Este terrorismo no es anónimo. Tiene un nombre y una
dirección. Tiene cuentas bancarias, tiene una infraestructura y
redes camufladas como organizaciones de caridad. A su cabeza está un
país: Irán. El pueblo iraní no es nuestro enemigo. La
religión no es nuestra adversaria. Es el régimen que
promueve, fomenta y exporta la violencia y el fanatismo - Teherán se
ha convertido en la capital del terrorismo. Debe llegarse a una
conclusión sobre la manera de contenerlo.
De los palestinos, con quienes deseamos completar nuestra histórica
reconciliación, exigimos el cumplimiento inequívoco de los
Acuerdos de Oslo. No pedimos a la Autoridad Palestina que defienda nuestras
vidas. Sólo nosotros podemos defendernos. Es nuestra responsabilidad
exclusiva. Los palestinos deben cumplir las obligaciones de una autoridad
electa. Deben luchar para impedir el terrorismo, que está causando
problemas entre nosotros. No deben tolerar los centros de comando asesinos.

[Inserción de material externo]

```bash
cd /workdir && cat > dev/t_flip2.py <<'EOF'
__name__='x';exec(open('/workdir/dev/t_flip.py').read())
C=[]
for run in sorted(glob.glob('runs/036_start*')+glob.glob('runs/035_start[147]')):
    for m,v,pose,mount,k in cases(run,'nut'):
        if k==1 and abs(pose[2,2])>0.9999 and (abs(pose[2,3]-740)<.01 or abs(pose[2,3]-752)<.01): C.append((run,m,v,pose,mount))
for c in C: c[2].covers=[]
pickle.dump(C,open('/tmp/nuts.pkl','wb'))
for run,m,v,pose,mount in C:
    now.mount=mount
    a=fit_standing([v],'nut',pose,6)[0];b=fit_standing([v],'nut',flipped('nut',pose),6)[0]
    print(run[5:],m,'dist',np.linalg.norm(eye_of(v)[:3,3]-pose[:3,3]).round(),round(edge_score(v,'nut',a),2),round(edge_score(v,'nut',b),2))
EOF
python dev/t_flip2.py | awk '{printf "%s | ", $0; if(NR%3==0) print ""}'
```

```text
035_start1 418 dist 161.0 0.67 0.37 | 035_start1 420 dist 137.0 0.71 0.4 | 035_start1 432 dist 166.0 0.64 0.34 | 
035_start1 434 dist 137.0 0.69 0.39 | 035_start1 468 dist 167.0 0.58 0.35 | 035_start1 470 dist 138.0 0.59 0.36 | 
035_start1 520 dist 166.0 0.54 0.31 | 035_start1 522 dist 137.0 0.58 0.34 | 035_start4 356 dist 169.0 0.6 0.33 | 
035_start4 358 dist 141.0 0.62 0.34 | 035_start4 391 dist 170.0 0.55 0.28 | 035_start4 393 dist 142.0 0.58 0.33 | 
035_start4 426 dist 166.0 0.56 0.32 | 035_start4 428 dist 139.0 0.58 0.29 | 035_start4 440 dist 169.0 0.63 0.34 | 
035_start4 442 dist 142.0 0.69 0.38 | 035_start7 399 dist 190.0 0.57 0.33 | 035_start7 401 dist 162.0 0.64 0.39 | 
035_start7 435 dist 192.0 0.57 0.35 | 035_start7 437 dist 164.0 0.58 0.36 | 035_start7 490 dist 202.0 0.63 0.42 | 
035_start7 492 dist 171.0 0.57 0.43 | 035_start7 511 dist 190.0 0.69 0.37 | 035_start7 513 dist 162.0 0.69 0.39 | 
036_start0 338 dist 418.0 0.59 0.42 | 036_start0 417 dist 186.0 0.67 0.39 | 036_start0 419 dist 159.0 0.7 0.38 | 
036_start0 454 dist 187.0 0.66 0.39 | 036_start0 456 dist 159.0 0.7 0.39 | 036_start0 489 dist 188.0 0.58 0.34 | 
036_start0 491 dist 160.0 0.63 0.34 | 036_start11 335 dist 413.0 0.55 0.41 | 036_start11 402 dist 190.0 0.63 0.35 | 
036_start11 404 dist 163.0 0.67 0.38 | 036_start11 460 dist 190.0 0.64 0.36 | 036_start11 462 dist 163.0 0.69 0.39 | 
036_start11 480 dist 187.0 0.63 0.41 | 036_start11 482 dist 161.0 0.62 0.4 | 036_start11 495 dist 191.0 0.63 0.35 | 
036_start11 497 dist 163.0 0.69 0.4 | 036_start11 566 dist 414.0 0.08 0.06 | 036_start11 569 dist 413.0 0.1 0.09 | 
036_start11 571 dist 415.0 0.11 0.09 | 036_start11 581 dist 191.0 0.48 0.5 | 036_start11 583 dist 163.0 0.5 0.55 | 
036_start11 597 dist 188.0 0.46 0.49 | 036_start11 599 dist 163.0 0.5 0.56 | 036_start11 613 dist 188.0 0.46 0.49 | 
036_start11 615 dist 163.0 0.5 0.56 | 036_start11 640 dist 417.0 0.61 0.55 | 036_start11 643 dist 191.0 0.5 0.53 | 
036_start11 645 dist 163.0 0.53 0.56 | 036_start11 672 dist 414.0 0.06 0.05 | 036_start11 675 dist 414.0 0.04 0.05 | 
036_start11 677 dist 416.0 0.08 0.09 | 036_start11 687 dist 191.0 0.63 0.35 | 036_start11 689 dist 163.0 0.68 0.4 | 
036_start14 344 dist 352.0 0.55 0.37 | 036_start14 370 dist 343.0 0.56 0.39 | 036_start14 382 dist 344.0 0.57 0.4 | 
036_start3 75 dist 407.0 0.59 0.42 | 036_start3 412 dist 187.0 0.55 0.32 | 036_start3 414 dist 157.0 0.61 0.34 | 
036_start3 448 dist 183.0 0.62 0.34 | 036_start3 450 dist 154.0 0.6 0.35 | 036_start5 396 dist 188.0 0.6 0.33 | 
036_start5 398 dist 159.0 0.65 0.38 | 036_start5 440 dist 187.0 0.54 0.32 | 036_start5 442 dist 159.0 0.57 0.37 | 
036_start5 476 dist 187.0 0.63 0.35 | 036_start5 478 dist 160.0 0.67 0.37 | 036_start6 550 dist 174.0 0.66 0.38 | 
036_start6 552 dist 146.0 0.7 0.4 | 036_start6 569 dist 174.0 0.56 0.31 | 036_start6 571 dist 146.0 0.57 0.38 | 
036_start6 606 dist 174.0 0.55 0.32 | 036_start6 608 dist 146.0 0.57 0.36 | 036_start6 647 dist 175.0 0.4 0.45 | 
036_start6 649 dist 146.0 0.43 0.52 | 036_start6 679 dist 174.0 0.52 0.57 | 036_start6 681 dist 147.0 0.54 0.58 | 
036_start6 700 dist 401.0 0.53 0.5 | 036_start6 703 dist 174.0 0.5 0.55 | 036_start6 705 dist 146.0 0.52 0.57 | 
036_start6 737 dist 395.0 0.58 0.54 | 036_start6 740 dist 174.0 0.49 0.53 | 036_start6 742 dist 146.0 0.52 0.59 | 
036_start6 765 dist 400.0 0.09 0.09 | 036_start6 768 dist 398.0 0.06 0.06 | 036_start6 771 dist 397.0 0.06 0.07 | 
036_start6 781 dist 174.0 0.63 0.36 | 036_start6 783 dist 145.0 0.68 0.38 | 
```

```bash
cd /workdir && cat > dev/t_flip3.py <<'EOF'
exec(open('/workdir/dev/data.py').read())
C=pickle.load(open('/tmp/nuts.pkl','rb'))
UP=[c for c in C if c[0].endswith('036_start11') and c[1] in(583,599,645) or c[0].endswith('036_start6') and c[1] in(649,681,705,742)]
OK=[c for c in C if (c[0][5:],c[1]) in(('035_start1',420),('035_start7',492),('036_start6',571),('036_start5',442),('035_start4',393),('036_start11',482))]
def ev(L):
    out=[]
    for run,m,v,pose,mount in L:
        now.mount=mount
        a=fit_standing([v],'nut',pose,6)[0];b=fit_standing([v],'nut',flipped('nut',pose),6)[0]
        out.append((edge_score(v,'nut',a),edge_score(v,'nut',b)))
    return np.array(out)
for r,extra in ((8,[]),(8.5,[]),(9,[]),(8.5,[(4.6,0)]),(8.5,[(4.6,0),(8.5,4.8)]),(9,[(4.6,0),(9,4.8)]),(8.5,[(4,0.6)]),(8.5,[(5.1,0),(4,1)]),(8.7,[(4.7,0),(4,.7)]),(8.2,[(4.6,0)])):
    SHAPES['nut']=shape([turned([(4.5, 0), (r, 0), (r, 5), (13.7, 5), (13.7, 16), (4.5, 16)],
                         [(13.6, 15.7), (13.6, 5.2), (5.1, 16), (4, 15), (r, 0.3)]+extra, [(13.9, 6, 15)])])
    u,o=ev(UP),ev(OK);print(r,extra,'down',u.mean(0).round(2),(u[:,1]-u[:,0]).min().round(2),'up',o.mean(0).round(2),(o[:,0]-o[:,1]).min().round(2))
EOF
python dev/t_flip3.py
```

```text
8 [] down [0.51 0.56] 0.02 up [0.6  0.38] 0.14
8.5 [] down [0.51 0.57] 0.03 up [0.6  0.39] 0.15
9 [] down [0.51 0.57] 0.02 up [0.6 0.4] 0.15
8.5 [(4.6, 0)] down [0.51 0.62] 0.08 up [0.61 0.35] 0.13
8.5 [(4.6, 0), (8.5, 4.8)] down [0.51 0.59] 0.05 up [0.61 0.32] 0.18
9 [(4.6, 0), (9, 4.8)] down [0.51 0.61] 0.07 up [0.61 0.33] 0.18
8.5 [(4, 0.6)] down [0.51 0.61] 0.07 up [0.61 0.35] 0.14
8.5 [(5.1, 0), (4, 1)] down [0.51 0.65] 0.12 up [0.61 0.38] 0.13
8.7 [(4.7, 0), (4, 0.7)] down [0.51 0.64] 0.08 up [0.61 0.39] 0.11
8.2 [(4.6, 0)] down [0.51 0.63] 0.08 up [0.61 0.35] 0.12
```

No deben permitir que las armas ilegales apunten a los acuerdos legales de
paz.
El terrorismo amenaza la paz y la estabilidad de todo el mundo. Los
métodos suicidas y las armas modernas representan un peligro
inmediato, que se incrementará cuando los terroristas obtengan armas
no convencionales.
Hemos cruzado la línea divisoria.
Nuestra región está atravesando un período de
transición. Los días de oscuridad están llegando a su
fin. Las sombras del pasado se están disipando. El crepúsculo
de las guerras aún está rojo de sangre, pero el amanecer es
inevitable e inminente.
El Medio Oriente está en vísperas de un nuevo día,
mejor y más prometedor. Muchas barreras que antes separaban a Israel
de sus vecinos han desaparecido. Los enemigos de ayer se reunen aquí
hoy como socios en la batalla por un nuevo mañana. Los campos de
caza de los cínicos y los escépticos se están
reduciendo. Hay nuevas en el Medio Oriente: será un nuevo Medio
Oriente.
Quisiera agradecer a todos los presentes. En primer lugar, al presidente
Clinton, por su vital iniciativa. El demostró no sólo su rol
de líder del mundo libre, sino también su papel como un gran
facilitador de la paz como una nueva agenda. Agradezco al co-promotor, el
presidente Yeltsin, cuya presencia aquí representa su compromiso con
la nueva era.
También agradezco a nuestro anfitrión, el presidente Mubarak
de Egipto, el primero en hacer la paz, quien ofreció la belleza de
Sharm el Sheij como una invitación a un nuevo panorama
político. Extiendo mi apreciación a los líderes de
Europa y Asia, que ayudaron a hacer de la paz una realidad en el Medio
Oriente, y continúan haciéndolo.
También saludo a los líderes de los países
árabes aquí presentes, y quisiera decir que Israel, como ha
demostrado en sus negociaciones con los palestinos, ha resuelto no dominar
a otros. Israel no busca aumentar sus territorios. Israel ha demostrado que
la ciencia es más importante que el territorio. Podemos lograr
más en nuestras escuelas hoy que lo que pudimos conquistar antes en
el campo de batalla.
No estamos aquí por cansancio o debilidad. Estamos aquí
debido a una convicción moral y una sensación de
fortaleza.
Que vuestros hijos y nuestos hijos conozcan un futuro de paz. Que marchen,
sanos y salvos, a través de las puertas del próximo siglo,
libres del temor, equipados con conocimientos y sabiduría, hacia una
nueva era para la humanidad.
Como dice La Biblia: "Mirad, he puesto hoy ante tí a la vida y el
bien y la muerte y el mal... Que los cielos y la tierra sean testigos de
este día, en que he puesto ante tí la vida y la muerte, la
bendición y la maldición - por ende, elige la vida!"
Damas y Caballeros,
Hemos elegido la vida! Unámonos para acabar con la maldición
del terrorismo y para recibir la bendición de la paz.